UC Berkeley

Controlling cement shrinkage in a wellbore is important in maintaining its integrity. Although numerous laboratory experiments on the water absorption and shrinkage behaviour of oil well cement have been reported in the past, such behaviour in the wellbore annulus with consideration of pore water migration from the surrounding formation has seldom been examined. In this study, using a cement shrinkage model calibrated against available experimental data, a coupled hydromechanical finite element analysis of a cement-formation model is conducted to simulate the water migration, absorption and shrinkage behaviour of early-age cement placed in the annulus of a wellbore. The objectives of this study are (i) to identify the threshold permeability value of the formation above which there is no longer a bottleneck for pore water to flow into the cement and (ii) to estimate a reasonable range of cement bulk shrinkage volume in wellbore annulus geometry.

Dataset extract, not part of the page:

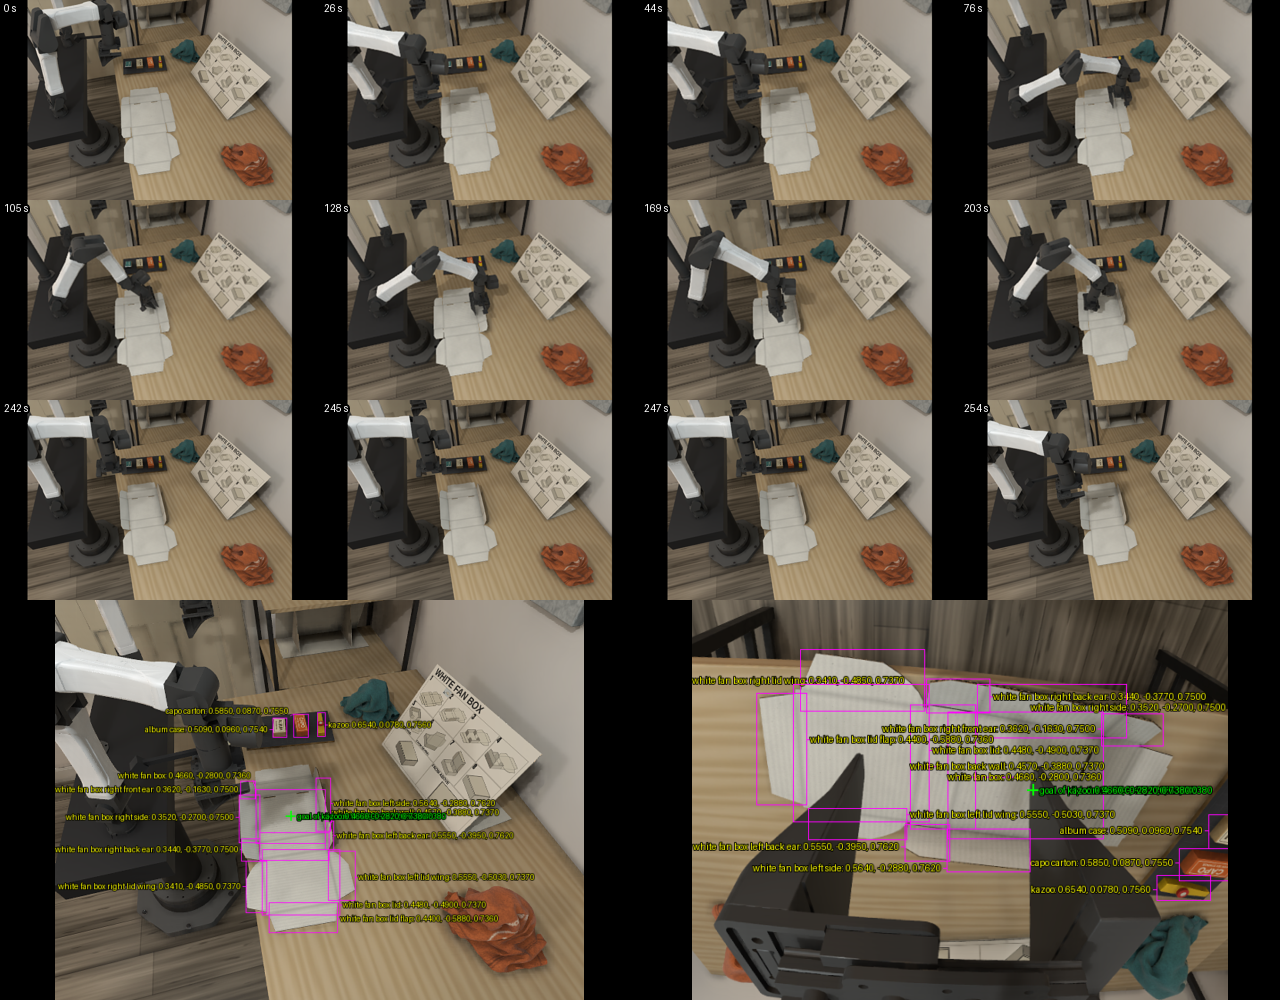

Results show that the threshold permeability of the formation would be around 0.1 mD for three different types of cement examined in this study: Class G cement, rapid setting (RS) cement and Schlumberger optimized particle size distribution (OPSD) technology cement. The bulk shrinkage volume varies from 0.01% to 2.4% depending on cement type and formation permeability (1 mD to 0.1 μD). The proposed methodology facilitates the simulation of water migration/absorption and shrinkage behaviour of well cement in different formations.